Тактику пришлось переменить. Раньше он спорил с Подгорбунским, проезжался по его адресу: «Языков доставать — не то, что серебряные подстаканники у курортников воровать; война кончится — обратно в лагеря угодишь…» Теперь заискивал перед старшим сержантом, вел «откровенные» беседы о девочках, рассказывал о похождениях.
— Видно, решил, что для бывшего лагерника нет слаще, как насчет марусек потрепаться, — объяснял мне по ходу допроса Подгорбунский. — А я, между прочим, такого трепа, как говорят в Одессе, терпеть не выношу. Особенно сейчас, по сугубо личным причинам.
Подгорбунский ни с кем не поделился своими подозрениями («Дурака свалял, право слово.
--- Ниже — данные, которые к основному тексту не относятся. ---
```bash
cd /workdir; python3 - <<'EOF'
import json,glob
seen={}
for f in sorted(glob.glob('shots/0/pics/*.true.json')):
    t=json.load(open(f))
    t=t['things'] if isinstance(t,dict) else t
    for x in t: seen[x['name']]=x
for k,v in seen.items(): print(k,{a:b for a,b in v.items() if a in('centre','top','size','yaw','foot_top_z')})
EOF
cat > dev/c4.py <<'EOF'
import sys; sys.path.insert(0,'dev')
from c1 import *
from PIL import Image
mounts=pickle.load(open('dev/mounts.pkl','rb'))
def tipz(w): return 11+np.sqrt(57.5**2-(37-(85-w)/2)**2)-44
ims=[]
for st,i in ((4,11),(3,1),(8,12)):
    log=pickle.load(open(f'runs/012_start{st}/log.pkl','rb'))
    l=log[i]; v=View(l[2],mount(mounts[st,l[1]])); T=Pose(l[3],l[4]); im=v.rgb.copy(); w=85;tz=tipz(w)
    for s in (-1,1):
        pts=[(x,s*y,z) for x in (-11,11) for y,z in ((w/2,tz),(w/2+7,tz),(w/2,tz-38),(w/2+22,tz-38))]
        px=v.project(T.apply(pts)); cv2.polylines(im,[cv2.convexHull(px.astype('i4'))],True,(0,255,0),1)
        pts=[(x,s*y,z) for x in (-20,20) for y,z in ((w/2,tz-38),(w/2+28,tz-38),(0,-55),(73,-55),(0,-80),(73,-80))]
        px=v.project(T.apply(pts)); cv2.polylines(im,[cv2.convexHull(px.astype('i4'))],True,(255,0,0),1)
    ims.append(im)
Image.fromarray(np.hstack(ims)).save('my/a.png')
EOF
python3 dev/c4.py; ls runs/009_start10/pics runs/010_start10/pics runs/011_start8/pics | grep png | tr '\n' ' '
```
Вдруг, думаю, честный человек, а я на него напраслину…»).
Как только корпус закончил передислокацию, разведчики ушли на передовую. Хоценко не терпелось. Он согласен был уже идти с кем-нибудь вдвоем:
— Ну хоть с тобой, Володя. За один заход можем Героев заработать…
Сегодняшней ночью, когда поисковая группа отправилась за «языком», Хоценко оказался рядом с Подгорбунским и ефрейтором Малеевым. Хоценко с Малеевым ползли впереди, Подгорбунский прикрывал их с тыла. Время от времени обменивались условным свистом. Потом Подгорбунский перестал отвечать. Хоценко свистнул раз, другой. Тишина. Тогда он достал из-под телогрейки висевшую на брючном ремне финку с резиновой рукояткой (такие получали наши разведчики, чтобы резать провода под напряжением) и сзади пырнул в бок Малеева. Но тут подбежал Подгорбунский, и Хоценко получил удар автоматом по голове.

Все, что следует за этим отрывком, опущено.